Two major obstacles are resistant to support progress. first, “the human material”. In modern words, they are institutions more prone to ld institutional tradition. Young sometime is seemed as one member of American Institutionalism. “Second, the accumulation of the necessary capital takes time.” For developing countries, both institutional transition and capital accumulation are essential to “economic progress”.

 

 

3. Conclusions

 

 

Young concluded this paper in the last paragraph.

In recapitulation of these variations on a theme from Adam Smith there are three points to be stressed. First, the mechanism of increasing returns is not to be discerned adequately by observing the effects of variations in the size of an individual firm or of a particular industry, for the progressive division and specialisation of industries is an essential part of the process by which increasing returns are realised. What is required is that industrial operations be seen as an interrelated whole. Second, the securing of increasing returns depends upon the progressive division of labour, and the principal economies of the division of labour, in its modern forms, are the economies which are to be had by using labour in roundabout or indirect ways. Third, the division of labour depends upon the extent of the market, but the extent of the market also depends upon the division of labour. In this circumstance lies the possibility of economic progress, apart from the progress which comes as a result of the new knowledge which men are able to gain, whether in the pursuit of their economic or of their noneconomic interests.

 

 

4. My comments

 

 

Although this thesis tried to trace the outline of Young’s classic paper, I never too confident to claim I have understood Allyn Young completely. Lots of economic fields are related to Young (1928).

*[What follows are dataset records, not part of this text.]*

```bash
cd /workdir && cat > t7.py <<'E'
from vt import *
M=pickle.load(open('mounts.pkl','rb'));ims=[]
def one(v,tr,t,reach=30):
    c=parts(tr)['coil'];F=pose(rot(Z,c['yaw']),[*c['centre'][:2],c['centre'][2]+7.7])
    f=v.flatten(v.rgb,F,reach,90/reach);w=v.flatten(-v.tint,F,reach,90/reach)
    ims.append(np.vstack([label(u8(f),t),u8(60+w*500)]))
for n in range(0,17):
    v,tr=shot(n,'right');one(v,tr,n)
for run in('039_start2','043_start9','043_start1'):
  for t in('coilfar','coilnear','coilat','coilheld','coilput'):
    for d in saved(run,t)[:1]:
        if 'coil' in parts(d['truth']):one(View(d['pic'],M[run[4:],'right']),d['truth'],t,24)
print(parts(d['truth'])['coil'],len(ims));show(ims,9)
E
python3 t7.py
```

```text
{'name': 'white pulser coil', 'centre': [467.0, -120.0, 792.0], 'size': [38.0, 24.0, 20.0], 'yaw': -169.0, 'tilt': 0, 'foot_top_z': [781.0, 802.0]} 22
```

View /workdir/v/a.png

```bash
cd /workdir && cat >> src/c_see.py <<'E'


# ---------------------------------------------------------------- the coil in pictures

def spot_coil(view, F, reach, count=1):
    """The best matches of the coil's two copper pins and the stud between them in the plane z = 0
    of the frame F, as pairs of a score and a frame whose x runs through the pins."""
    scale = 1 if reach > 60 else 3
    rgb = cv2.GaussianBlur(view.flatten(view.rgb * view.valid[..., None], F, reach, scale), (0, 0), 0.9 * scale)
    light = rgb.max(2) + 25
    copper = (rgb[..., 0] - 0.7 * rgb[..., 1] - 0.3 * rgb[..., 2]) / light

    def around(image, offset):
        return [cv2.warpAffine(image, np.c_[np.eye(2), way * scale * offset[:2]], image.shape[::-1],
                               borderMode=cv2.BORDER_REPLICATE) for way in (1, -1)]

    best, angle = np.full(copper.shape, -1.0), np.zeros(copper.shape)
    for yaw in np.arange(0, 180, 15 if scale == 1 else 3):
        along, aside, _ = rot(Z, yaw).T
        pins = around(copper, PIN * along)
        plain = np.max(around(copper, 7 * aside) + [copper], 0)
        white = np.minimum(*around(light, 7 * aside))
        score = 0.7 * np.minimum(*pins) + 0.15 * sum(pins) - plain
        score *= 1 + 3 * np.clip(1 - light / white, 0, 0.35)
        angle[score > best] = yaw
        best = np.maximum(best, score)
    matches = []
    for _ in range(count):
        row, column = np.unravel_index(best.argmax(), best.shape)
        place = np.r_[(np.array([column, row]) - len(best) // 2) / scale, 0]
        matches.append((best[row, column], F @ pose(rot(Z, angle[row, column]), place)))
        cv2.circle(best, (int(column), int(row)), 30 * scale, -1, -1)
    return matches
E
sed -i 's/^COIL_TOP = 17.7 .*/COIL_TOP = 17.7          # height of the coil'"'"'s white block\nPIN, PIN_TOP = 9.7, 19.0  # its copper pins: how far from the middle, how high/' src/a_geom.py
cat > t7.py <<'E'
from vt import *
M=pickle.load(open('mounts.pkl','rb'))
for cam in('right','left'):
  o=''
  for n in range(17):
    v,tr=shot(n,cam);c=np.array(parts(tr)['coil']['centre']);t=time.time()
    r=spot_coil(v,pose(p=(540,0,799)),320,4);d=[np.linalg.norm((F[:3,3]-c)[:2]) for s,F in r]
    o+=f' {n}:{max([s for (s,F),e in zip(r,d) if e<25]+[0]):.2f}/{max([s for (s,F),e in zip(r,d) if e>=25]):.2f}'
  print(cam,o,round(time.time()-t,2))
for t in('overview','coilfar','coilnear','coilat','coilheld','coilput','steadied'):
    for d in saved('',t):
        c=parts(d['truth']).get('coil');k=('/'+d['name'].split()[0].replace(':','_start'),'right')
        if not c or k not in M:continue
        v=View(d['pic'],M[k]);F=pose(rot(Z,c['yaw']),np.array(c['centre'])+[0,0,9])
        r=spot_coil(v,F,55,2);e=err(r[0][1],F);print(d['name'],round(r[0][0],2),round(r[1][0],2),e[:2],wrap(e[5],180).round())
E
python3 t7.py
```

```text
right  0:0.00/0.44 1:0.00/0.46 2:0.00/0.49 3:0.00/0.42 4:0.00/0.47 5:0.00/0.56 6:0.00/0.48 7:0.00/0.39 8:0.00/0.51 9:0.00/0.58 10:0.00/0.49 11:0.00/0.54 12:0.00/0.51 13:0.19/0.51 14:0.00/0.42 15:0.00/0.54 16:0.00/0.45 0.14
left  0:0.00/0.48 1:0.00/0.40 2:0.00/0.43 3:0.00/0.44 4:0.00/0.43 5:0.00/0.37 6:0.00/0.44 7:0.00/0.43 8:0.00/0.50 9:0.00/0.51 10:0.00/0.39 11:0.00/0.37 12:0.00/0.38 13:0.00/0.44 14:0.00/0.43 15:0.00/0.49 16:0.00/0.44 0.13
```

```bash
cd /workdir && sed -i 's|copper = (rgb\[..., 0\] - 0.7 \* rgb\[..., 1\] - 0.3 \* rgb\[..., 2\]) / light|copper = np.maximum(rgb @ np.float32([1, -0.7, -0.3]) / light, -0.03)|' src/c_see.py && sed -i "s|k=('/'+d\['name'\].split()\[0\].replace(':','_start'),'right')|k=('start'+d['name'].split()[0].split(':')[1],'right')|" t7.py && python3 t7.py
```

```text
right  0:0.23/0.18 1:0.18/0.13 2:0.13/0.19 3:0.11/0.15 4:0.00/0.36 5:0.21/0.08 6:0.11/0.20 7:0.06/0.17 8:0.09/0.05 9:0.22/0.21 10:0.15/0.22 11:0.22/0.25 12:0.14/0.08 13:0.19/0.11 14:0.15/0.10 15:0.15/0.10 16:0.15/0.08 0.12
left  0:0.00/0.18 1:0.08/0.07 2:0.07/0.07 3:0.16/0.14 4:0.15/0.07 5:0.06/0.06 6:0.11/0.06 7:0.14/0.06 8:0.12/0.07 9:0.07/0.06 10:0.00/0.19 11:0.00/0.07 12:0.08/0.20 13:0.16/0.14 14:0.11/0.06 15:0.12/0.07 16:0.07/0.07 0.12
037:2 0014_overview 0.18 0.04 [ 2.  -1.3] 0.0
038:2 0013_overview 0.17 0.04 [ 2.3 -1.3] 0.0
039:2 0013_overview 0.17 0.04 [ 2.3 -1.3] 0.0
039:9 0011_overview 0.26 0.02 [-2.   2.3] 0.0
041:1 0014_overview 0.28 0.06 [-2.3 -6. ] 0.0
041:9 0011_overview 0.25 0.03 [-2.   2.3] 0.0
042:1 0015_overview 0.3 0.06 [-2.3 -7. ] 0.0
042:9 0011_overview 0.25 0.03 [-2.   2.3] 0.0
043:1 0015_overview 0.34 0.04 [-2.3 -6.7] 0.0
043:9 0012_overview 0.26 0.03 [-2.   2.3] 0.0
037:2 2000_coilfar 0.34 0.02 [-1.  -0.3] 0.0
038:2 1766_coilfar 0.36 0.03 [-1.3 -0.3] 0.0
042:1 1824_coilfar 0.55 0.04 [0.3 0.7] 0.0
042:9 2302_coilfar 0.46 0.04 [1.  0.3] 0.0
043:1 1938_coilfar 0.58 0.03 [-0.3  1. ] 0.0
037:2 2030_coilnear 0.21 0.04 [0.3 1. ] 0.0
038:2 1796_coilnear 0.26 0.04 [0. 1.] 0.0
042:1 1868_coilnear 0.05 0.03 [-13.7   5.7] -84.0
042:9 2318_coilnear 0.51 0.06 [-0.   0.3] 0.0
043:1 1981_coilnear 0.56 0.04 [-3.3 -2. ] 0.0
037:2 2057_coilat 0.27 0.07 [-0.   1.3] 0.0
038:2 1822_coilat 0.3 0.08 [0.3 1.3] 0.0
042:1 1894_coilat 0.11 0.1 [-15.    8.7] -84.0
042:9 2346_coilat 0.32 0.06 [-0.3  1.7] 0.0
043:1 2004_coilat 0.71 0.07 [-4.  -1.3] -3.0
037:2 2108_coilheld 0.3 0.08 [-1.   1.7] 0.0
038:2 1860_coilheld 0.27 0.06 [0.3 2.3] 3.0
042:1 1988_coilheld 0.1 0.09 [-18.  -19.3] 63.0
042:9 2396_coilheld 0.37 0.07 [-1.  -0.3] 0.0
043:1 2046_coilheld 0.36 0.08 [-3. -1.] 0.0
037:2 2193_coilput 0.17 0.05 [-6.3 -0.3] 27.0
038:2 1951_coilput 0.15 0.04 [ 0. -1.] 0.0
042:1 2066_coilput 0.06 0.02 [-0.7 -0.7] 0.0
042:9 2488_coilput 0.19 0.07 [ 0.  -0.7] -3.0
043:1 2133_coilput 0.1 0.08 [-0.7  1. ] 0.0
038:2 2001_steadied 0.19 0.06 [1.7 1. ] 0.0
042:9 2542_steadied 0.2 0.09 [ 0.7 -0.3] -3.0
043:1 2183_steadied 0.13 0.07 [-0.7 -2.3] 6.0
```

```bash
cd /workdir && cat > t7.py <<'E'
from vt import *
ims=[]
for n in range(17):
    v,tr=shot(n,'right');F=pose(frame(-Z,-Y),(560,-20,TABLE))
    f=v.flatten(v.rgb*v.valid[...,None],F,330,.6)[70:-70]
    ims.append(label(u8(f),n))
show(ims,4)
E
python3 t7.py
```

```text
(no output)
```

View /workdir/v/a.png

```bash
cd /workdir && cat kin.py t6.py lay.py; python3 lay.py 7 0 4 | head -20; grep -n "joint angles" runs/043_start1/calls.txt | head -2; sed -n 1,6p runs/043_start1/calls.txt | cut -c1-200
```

Young died in 1929 when the whole capitalist economies were in the trouble of the Great Depression, how to step out the recession was the hottest issue at the time. After the WW II, the neo-classical economics which based on equilibrium analysis became to he main stream of economics. The awareness on that increasing returns would lead to monopoly and undermine competition is also responsible for the disappearing of increasing returns. The problem of increasing returns, and Young’s Presidential address, has been forgotten for almost half a century until been rediscovered  by some ‘new’ theories, such as new growth theory, new trade theory. At present, because I don’t have enough knowledge about those ‘new’ theories, I can’t make more comments on whether they are in the light of Young’s idea as Mr. Zhang talked about for several times.

Some immature impressions after reading as follows. First, the link between Young’s thought of increasing returns with economic organization, especially the institution of firm would be interesting. For example, when division of labour exists, rethinking the boundary of firm (Coase, 1937) and whether the scale of firm matters. Second, what impacts the industrial progress brings on economic geography and development economics.